Cognitive aging factors further illuminate these usage disparities. Declining working memory and processing speed among older adults can hinder their ability to effectively utilize a broad spectrum of emojis or decipher complex embedded meanings. Despite intact semantic knowledge, the additional cognitive load associated with mastering diverse symbolic forms and employing intricate communicative strategies motivates older users to restrict their emoji repertoire. This pragmatic economizing aligns with Relevance Theory’s principle that communication is optimized when the effort-to-effect ratio is minimized, preserving conversational coherence without taxing mental resources.

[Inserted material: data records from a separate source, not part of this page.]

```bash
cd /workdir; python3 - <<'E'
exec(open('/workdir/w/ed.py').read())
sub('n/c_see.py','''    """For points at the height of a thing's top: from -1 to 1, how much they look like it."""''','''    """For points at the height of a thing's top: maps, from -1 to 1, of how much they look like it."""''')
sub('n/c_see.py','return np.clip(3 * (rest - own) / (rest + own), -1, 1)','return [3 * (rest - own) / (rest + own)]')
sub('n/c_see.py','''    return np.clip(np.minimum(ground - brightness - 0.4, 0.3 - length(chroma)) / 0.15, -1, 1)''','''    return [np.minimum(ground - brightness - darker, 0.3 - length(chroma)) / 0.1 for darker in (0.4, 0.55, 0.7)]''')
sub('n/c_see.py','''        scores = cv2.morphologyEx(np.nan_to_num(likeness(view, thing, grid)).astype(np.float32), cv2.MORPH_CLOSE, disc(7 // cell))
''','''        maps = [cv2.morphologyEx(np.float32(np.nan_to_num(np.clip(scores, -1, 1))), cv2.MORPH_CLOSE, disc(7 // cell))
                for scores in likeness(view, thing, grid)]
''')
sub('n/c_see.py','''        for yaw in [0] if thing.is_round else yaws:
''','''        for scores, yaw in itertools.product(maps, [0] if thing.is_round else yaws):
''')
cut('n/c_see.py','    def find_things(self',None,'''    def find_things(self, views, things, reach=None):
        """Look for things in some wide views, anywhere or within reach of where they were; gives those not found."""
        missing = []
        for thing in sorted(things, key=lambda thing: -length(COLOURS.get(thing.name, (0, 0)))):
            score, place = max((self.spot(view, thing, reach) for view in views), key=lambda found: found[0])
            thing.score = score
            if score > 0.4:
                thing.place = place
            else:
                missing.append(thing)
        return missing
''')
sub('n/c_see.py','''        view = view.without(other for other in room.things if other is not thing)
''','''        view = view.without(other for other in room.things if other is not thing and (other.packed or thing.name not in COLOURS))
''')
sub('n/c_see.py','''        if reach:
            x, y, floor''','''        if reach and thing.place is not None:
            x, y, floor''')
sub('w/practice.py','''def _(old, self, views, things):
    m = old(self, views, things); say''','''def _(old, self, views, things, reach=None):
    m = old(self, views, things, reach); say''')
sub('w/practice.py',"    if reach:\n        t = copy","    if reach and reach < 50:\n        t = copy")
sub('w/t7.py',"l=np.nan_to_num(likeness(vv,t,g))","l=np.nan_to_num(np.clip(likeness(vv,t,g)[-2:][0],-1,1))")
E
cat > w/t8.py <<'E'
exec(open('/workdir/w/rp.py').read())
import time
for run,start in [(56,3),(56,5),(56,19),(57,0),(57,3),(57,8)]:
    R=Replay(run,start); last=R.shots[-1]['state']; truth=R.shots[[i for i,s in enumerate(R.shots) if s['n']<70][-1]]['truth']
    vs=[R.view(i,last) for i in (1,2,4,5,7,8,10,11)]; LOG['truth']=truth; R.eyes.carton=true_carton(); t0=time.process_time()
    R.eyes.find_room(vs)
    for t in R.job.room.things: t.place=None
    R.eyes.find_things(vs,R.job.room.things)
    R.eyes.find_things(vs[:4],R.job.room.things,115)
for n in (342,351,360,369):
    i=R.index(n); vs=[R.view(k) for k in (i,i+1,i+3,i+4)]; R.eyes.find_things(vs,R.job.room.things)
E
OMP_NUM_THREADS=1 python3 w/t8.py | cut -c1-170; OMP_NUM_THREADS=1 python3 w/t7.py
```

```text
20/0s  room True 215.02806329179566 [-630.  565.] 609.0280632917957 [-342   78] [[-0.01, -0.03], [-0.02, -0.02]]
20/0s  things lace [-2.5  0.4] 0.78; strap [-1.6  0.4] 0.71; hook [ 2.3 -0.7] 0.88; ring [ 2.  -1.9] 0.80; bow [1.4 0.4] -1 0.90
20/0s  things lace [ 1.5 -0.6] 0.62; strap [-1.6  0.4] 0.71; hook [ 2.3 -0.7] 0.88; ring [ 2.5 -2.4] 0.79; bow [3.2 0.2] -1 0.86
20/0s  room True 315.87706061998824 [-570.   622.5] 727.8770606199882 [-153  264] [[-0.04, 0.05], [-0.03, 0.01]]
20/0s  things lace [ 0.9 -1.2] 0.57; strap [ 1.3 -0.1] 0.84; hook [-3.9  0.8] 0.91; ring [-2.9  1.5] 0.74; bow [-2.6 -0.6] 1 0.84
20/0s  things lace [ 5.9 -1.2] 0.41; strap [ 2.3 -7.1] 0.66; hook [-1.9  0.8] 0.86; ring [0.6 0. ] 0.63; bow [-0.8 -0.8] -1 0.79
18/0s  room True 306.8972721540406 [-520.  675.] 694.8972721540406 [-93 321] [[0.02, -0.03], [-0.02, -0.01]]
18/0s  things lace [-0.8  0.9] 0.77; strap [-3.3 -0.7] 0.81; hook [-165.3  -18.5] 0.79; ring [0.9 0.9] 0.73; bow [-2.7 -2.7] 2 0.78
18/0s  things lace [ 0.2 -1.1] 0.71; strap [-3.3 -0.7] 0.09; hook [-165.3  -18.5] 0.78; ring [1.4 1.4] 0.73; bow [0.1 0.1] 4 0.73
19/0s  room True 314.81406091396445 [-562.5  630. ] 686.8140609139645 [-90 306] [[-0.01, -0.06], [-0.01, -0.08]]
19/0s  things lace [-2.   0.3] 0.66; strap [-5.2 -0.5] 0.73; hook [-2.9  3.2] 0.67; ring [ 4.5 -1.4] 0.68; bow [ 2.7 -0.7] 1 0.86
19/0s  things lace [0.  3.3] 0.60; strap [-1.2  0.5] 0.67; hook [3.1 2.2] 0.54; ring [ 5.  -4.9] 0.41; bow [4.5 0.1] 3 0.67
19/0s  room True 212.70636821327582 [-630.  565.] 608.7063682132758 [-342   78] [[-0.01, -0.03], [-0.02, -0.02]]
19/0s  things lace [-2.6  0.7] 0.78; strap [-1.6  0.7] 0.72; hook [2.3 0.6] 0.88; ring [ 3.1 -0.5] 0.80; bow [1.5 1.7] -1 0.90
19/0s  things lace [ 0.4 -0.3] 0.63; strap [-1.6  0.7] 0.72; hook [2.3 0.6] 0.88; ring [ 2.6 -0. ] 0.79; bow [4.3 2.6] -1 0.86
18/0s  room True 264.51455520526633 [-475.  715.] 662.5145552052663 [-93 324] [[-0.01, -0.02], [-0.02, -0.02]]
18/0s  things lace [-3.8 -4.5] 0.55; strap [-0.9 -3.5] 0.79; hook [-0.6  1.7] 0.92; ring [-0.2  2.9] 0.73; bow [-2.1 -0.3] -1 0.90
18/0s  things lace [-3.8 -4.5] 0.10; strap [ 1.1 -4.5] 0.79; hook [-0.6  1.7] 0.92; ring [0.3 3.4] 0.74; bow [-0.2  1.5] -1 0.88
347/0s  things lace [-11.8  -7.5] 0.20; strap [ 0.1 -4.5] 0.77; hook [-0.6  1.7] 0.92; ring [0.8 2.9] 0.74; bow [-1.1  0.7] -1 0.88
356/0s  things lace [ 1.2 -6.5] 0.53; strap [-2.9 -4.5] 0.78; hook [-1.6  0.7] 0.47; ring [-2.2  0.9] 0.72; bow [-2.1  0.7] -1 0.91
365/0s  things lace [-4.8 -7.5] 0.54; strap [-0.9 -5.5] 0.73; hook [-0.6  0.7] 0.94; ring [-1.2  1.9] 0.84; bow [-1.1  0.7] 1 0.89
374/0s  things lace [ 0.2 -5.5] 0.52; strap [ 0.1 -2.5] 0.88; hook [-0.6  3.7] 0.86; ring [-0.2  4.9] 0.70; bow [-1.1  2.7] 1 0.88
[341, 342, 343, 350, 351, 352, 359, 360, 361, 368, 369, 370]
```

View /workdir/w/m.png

A fascinating cultural overlay contextualizes these findings. Chinese cultural norms, deeply influenced by Confucian values, prioritize social harmony, respect, and group cohesion, unlike Western individualistic orientations. Older users exemplify this through a selective, restrained emoji usage pattern that aligns with authoritative and stable self-presentation ideals expected of their age group. Meanwhile, younger users embrace more entrepreneurial and playful emoji forms, leveraging the multimodal potential of digital communication to express adaptability and liveliness. Such cultural dimensions crucially affect the social image management strategies embodied in emoji selection and usage contexts.

Quantitatively, the study reveals that while younger adults generate roughly twice as many emoji-inclusive conversations as older adults on WeChat, their relative frequency of emoji use compared to text remains similarly proportional across age groups. This counters earlier research suggesting a wider gap in emoji adoption between ages. Instead, it indicates a generational convergence fueled by increasing digital literacy among older demographics, suggesting that emoji use has matured into a standardized emotional expression tool transcending purely age-related digital divides.

The “substituting” function manifests differently between age cohorts in terms of preferred emoji types and conversational roles. Younger adults often employ more abstract, cartoonish emojis serving as polite conversational closers, infusing interactions with playfulness and subtle social cues. Conversely, older adults gravitate toward direct, textually explicit emojis that straightforwardly extend greetings or confirm understanding. These divergent practices exemplify subgroup communication norms: younger users amplify contextual richness at the cost of higher interpretive demands, whereas older users prioritize clarity and minimal processing overhead.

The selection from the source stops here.